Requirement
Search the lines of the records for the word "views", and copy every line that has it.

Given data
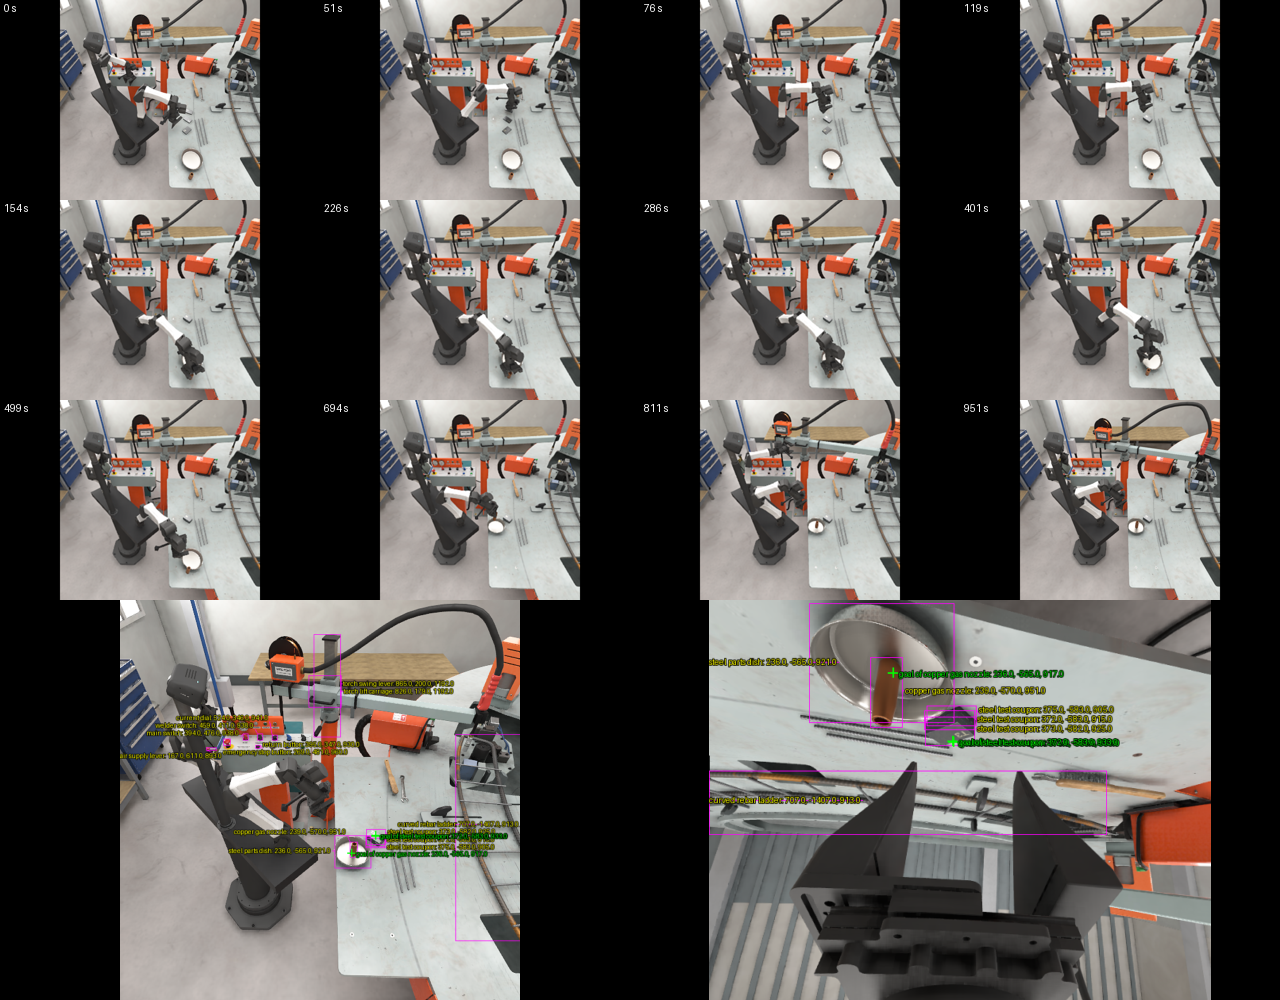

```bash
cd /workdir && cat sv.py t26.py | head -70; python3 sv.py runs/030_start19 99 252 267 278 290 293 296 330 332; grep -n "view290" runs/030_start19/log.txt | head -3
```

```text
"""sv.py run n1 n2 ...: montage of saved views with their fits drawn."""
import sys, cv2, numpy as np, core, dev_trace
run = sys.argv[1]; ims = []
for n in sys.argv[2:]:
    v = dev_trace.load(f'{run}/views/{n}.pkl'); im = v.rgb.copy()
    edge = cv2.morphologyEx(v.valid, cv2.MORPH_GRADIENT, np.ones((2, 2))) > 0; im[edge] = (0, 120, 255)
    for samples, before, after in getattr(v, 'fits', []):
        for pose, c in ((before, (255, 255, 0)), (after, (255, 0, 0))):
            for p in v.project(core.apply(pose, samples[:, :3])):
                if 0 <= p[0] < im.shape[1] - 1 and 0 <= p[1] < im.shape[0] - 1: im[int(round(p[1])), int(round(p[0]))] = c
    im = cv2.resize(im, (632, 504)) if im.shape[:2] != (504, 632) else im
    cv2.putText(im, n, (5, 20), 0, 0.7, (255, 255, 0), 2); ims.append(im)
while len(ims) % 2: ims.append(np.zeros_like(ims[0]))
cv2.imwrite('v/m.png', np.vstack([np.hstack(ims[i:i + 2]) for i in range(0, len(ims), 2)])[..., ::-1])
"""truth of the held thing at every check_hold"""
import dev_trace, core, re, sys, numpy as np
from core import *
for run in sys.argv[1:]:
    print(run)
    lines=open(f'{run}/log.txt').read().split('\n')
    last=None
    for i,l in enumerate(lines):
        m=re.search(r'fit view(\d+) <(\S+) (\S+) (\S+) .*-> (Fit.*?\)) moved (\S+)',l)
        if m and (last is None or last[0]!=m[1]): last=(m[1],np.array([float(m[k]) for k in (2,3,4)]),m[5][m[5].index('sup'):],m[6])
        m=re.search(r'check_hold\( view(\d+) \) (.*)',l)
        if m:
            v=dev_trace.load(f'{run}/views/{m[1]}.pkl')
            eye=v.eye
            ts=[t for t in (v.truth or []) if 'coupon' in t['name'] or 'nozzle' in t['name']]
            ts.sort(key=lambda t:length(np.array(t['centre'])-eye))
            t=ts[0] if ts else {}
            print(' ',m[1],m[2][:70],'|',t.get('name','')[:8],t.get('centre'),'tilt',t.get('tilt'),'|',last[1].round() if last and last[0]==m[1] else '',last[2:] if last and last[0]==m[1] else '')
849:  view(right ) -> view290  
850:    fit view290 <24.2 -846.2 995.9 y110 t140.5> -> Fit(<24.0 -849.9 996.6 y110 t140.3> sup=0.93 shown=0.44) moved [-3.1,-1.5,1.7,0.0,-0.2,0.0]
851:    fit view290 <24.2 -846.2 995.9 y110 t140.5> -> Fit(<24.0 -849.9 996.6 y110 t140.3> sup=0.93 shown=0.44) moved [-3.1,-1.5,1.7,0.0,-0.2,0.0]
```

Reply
"""sv.py run n1 n2 ...: montage of saved views with their fits drawn."""
    v = dev_trace.load(f'{run}/views/{n}.pkl'); im = v.rgb.copy()
            v=dev_trace.load(f'{run}/views/{m[1]}.pkl')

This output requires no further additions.